Albert Camus's "The Myth of Sisyphus" was cathartic in my early 20s. It laid out the characteristics of "the absurd", a term describing the collision of a conscious being's desire to impose meaning on the world and the inherent lack thereof. In both fiction and philosophy, Camus observed two common and internally consistent responses: delusion or suicide. "There is but one truly serious philosophical problem", said Camus, "and that is suicide".

It is with great relief that I've never been suicidal myself, but I did experience the absurd. I questioned why I ought to do anything at all, and what purpose it might serve. I saw those around me going on happily with their lives while I felt I'd glimpsed some horrible demon from between the stars. I gestured ineffectually, hoping others might take notice. I saw potential lives unravelling before me, all of which seemed pointless. To marry or not. To have children or not. To go into this career or that. To perceive life as a grey thicket of branching possibilities of equal weightlessness is no life at all.

This is why Camus's work appealed. It offered a way to cope with the absurd condition: that of "revolt". The tragic Greek hero after which the essay was named served as his mascot. He would imagine Sisyphus, doomed to roll a boulder up a hill for all eternity, locked in moments of contemplation between spare moments as the boulder rolled down the hill. Perhaps he would savour his meagre existence, taking pleasure in the sight of distance mountains or dark horizons in the underworld. "One must imagine Sisyphus happy" is perhaps the most famous line of the work, but Sisyphus is merely a foil to other tragic heroes that chose other paths. Kirilov from Dostoevsky's "The Possessed" was another such hero, but whose encounter with the absurd ended at the barrel of a gun in a desperate bid to wrest agency from his creator. Others used God as the ultimate redeemer. To Chestov or Kierkegaard, the hideous face of God offered refuge from apathy. In the presence of God, there can be meaning: a shepherd to fill the gaps reason cannot fill.

Unlike a retreat into God or self-destruction, revolt offered a different path. To revolt, in my view, is to accept the absurd: to contemplate and meditate on it, and persist in spite of that coldness. Like Sisyphus, to revolt is to push the boulder knowing that the universe does not care whether the boulder's at the top of the hill or the bottom. It's to push the boulder knowing it's of no consequence. I drew a lot of confidence and resolve from this, and the idea wove itself into the fabric of my identity.

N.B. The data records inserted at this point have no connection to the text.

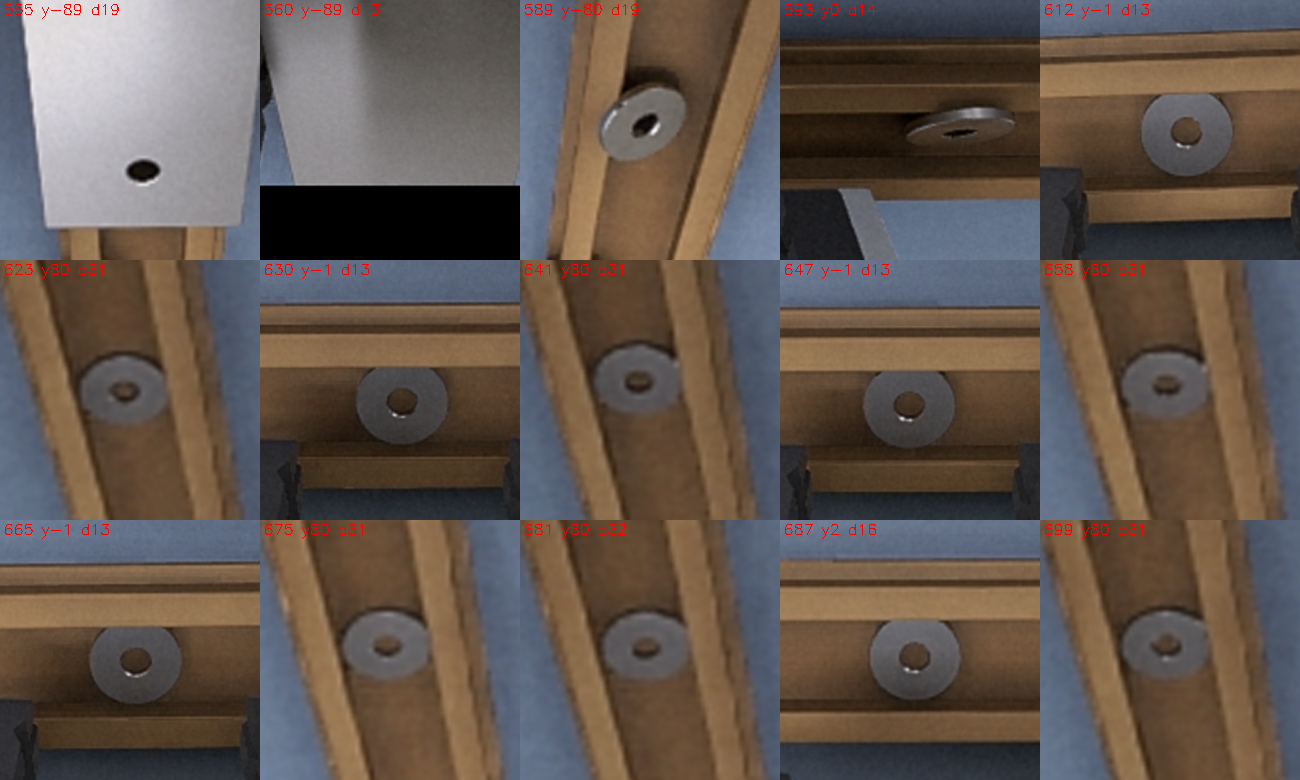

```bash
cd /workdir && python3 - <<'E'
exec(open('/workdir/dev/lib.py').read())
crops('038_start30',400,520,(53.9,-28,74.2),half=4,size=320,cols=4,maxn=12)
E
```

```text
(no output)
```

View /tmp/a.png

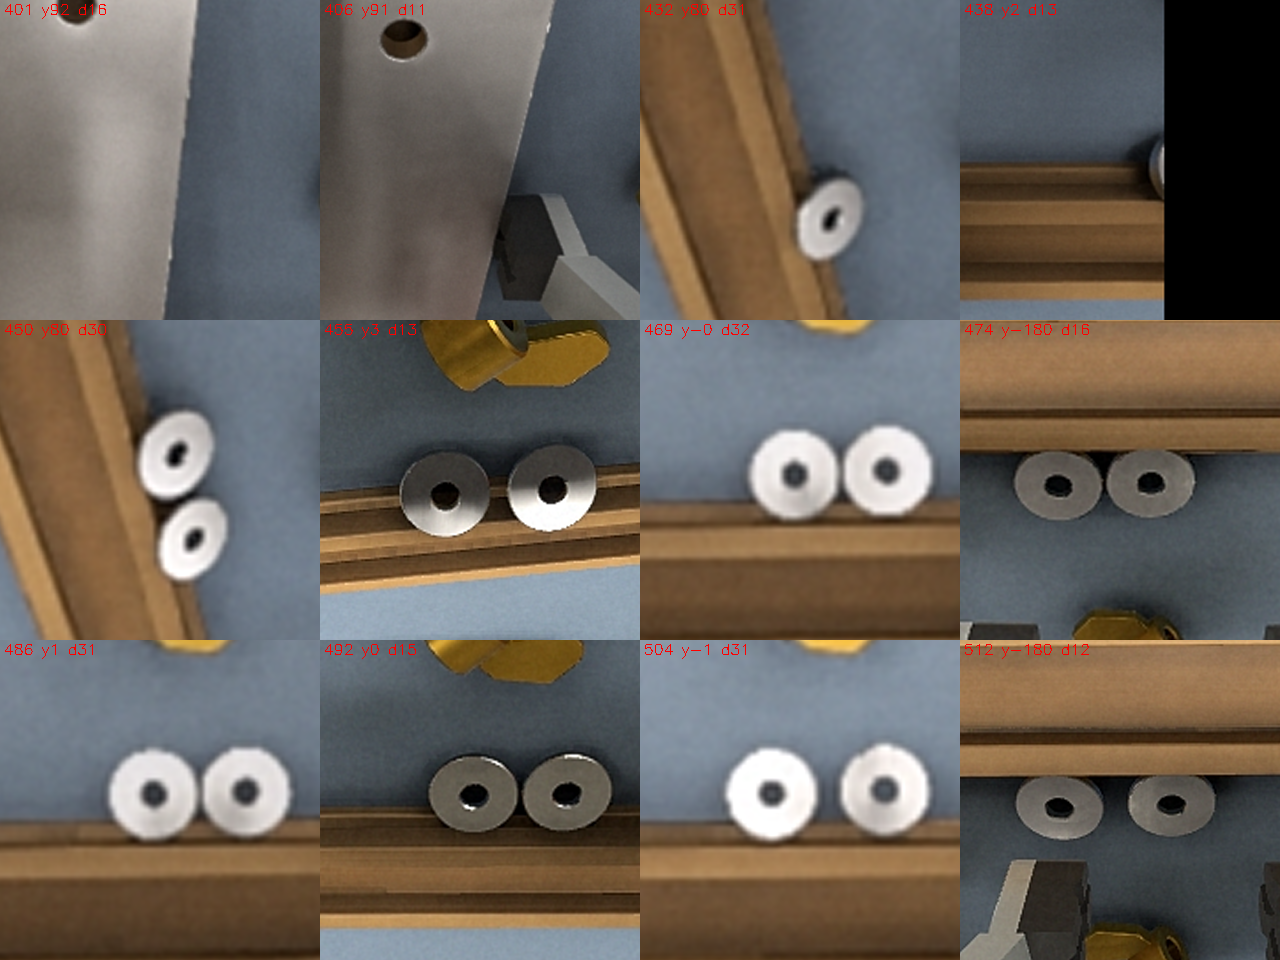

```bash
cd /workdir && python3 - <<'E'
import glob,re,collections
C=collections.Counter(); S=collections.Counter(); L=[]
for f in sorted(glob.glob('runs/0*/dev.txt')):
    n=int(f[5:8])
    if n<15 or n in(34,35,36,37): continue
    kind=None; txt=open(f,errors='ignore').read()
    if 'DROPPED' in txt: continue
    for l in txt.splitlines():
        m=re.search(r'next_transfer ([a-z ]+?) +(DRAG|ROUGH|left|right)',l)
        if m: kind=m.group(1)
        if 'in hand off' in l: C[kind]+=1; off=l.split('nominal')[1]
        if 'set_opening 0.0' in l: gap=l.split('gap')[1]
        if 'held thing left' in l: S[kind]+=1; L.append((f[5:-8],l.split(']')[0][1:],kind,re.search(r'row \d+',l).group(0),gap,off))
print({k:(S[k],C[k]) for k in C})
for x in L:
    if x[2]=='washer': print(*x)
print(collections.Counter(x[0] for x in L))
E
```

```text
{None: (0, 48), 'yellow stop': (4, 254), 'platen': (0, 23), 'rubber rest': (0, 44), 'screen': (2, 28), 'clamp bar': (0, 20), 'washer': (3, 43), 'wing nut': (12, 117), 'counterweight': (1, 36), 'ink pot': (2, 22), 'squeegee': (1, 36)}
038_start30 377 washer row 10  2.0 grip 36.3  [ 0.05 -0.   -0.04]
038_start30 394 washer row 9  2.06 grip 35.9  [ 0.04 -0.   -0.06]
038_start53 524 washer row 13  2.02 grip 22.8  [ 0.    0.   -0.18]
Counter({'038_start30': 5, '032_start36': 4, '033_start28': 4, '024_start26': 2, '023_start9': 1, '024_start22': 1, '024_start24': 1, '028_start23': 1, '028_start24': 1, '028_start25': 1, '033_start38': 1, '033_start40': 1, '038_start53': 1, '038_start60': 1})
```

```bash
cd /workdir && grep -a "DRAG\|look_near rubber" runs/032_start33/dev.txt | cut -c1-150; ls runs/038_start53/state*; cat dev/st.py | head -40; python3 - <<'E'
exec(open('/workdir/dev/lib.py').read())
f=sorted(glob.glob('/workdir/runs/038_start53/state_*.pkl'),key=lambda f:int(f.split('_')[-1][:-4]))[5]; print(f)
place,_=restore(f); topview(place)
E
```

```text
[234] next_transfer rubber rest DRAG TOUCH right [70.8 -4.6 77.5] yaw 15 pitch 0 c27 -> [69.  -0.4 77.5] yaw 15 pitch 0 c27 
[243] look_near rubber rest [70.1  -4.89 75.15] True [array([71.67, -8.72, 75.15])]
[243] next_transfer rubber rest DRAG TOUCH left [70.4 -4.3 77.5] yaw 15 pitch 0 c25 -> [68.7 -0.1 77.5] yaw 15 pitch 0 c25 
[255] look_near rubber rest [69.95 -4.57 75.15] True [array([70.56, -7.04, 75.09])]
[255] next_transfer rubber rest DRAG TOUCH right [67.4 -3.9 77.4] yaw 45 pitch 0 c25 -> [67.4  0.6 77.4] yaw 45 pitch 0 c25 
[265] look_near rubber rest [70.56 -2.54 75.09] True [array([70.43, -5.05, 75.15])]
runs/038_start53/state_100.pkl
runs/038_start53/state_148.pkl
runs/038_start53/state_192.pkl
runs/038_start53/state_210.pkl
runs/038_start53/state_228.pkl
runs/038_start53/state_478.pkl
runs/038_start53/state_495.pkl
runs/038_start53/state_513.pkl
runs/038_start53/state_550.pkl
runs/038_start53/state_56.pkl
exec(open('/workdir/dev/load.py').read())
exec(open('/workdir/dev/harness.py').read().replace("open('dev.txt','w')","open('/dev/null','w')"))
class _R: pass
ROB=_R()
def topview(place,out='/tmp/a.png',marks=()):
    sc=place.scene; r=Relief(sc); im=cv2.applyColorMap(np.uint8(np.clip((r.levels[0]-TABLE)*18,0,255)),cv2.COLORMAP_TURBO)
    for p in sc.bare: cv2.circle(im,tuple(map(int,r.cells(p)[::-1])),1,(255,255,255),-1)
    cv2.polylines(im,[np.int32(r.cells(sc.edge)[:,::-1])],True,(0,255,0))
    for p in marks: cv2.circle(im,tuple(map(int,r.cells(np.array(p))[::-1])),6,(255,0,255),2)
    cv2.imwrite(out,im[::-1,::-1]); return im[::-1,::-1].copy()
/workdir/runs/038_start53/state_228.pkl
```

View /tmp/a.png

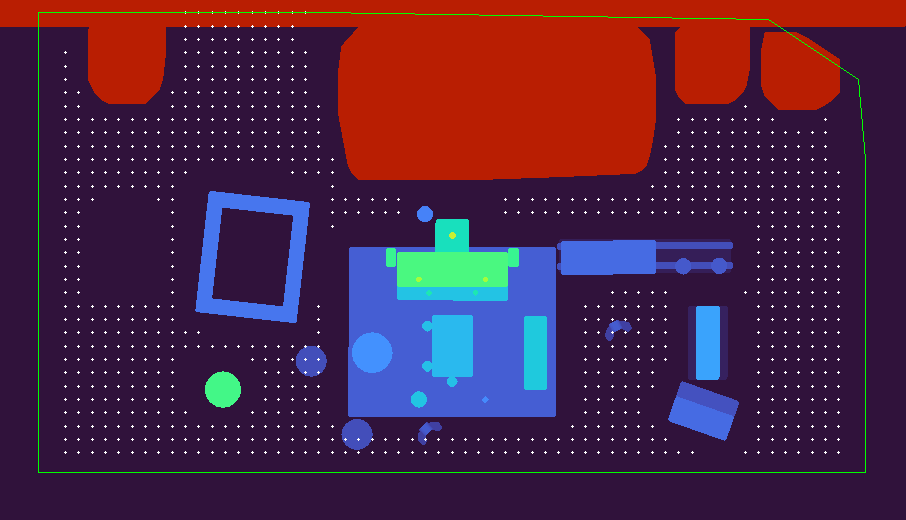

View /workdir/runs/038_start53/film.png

Having recently reread The Myth of Sisyphus, I'm pleased to say that I'm no longer as moved. I still face the absurd condition, but I've learned to enjoy life in spite of it, and to not wallow in it. The meaning we create for ourselves may die with us, but we can allow it to consume us in our brief lives (without necessarily forgetting the true nature of things). Humanistic intent and action allows us to give others the choice to spend their lives how they see fit, whether they confront the absurd themselves or not. To help humanity is to expand the power of our collective consciousness, such that we may conceptualise better ways of living and dealing with the absurd, among other things. We are free to administer our own moral prescriptions to alight the world.

Absurdity is freedom. It's the freedom to make our own mistakes, and bumble around like toddlers in the cosmic sandpit. It's painful, horrible, and beautiful in its simplicity. So too is the joy that comes from its acceptance.